Token theft pushes identity teams toward a more operational model of control. The programme question is no longer whether MFA exists, but whether the organisation can see token issuance, token use, and token renewal across SaaS and AI-connected systems. That is why the trust boundary has shifted from login to session governance, and why unmanaged OAuth grants now deserve the same scrutiny as stale secrets.

Ephemeral access, persistent risk: short-lived tokens reduce exposure, but they do not remove delegated trust or replay risk unless organisations also bind tokens to device or session context. The governance work therefore sits at the intersection of NHI lifecycle control and continuous access evaluation. Teams that align this with the NIST Cybersecurity Framework 2.0 and the OWASP Non-Human Identity Top 10 will have a clearer path from detection to containment.

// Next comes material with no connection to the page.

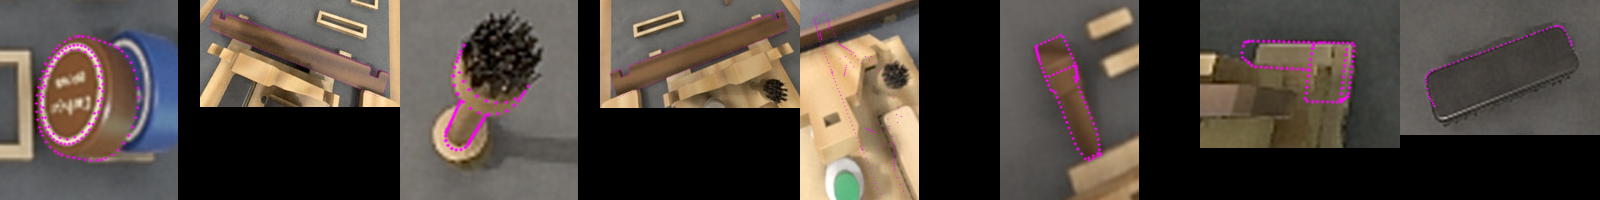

The practical signal for enterprise programmes is that token review will become a recurring control, not a post-incident exercise. If your environment already has broad third-party OAuth exposure, the next compromise is more likely to arrive through delegated access than through a password spray. That makes app-grant governance, session telemetry, and revocation testing a standing part of identity risk management.


For practitioners

  • Baseline token use against expected behavior Track token issuance, IP patterns, geolocation, device fingerprints, and session duration so abnormal replay stands out. Focus on access patterns after login rather than relying on failed authentication alerts.
  • Audit OAuth grants and delegated scopes Identify unused or overprivileged integrations, then remove broad consent where the business process does not require it. Review SaaS-to-SaaS connections as part of third-party access governance, not as a one-time app inventory exercise.
  • Shorten token lifetime and define revocation triggers Set explicit expiration, automate revocation on account changes, and verify that refresh tokens do not outlive the session they protect. Incident response playbooks should include token revocation steps, not only password resets.
  • Use phishing-resistant authentication with device binding Reduce initial capture risk by pairing phishing-resistant MFA with device-bound credentials for privileged access. This does not eliminate token abuse, but it raises the cost of token acquisition and limits replay from unmanaged devices.

Key takeaways

  • Token theft turns valid sessions into attack tools, so MFA alone no longer defines access assurance.
  • The scale of the problem is already visible in Microsoft 365 breaches, frequent AiTM activity, and SaaS supply-chain spillover.
  • Practitioners should treat token lifecycle, delegated scope, and behavioral detection as core IAM and NHI controls.

Key terms

  • Bearer Credential: A bearer credential is a secret that grants access to whoever possesses it, without requiring proof of the original user at every request. In SaaS and cloud environments, OAuth tokens, session cookies, and similar artifacts behave this way, which makes theft and replay a direct access path.
  • Refresh Token: A refresh token is a long-lived credential that can generate new access tokens without forcing the user to log in again. It increases convenience, but it also creates persistence risk because attackers can keep renewing access until the refresh token is explicitly revoked.
  • AiTM Phishing: Adversary-in-the-middle phishing inserts attacker infrastructure between the victim and the real login service. The attacker relays the login in real time, captures the issued token, and bypasses MFA by stealing the authenticated session rather than guessing the password.
  • OAuth Grant: An OAuth grant is the authorization a user gives an application to access data or actions on their behalf. In practice, it is a delegated trust relationship that can become an NHI risk when scopes are too broad, poorly reviewed, or left active after the business need ends.

Deepen your knowledge

Token theft, refresh token persistence, and OAuth governance are core topics in our NHI Foundation Level course, the industry's only accredited NHI security programme. If your team is building controls around bearer credentials and delegated access, it is worth exploring.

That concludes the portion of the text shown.